Age distribution was 24.3% under the age of 18, 7.6% from 18 to 24, 29.9% from 25 to 44, 22.3% from 45 to 64, and 15.9% who were 65 years of age or older. The median age was 36 years. For every 100 females, there were 98.7 males. For every 100 females age 18 and over, there were 97.8 males.

The median household income was $22,891, and the median family income was $24,821. Males had a median income of $27,500 versus $18,750 for females.
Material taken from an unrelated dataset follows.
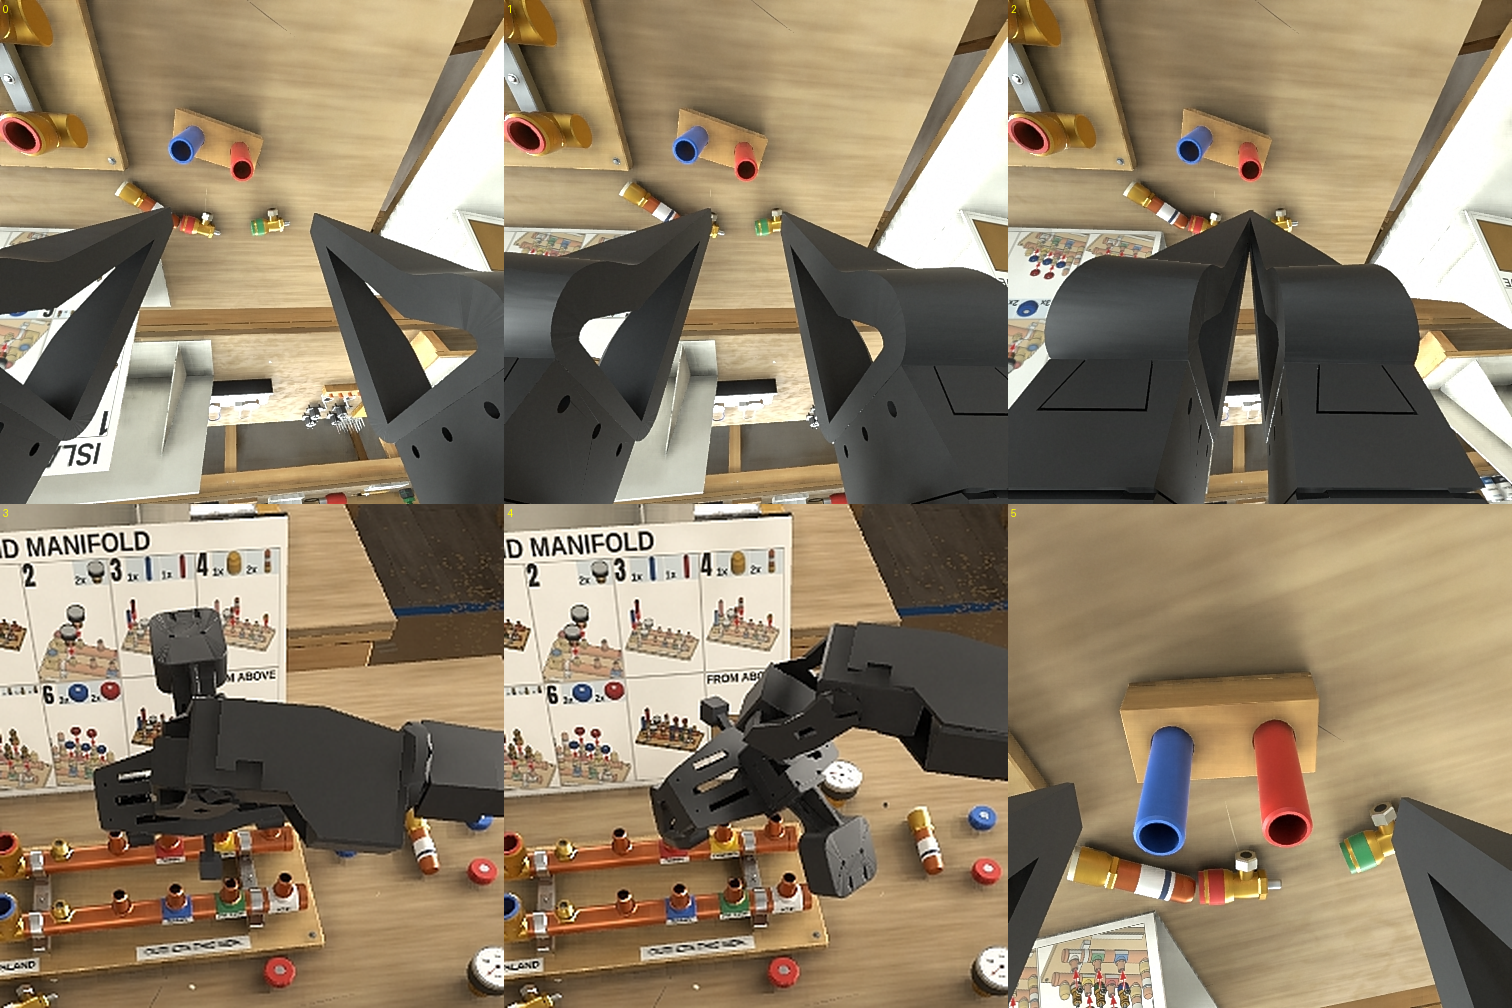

The per capita income for the city was $15,188. About 24.2% of families and 25.5% of the population were below the poverty line, including 45.9% of those under age 18 and 26.4% of those age 65 or over.

Historical population
| Census | Pop. | Note | %± |
| 1930 | 542 |  | — |
| 1940 | 561 |  | 3.5% |
| 1950 | 418 |  | −25.5% |
| 1960 | 299 |  | −28.5% |
| 1970 | 400 |  | 33.8% |
| 1980 | 517 |  | 29.3% |
| 1990 | 498 |  | −3.7% |
| 2000 | 596 |  | 19.7% |
| 2010 | 519 |  | −12.9% |
| 2020 | 516 |  | −0.6% |
| 2025 (est.) | 518 | Increase | 0.4% |
U.S. Decennial Census

==Education==
Westside School District serves Hartman.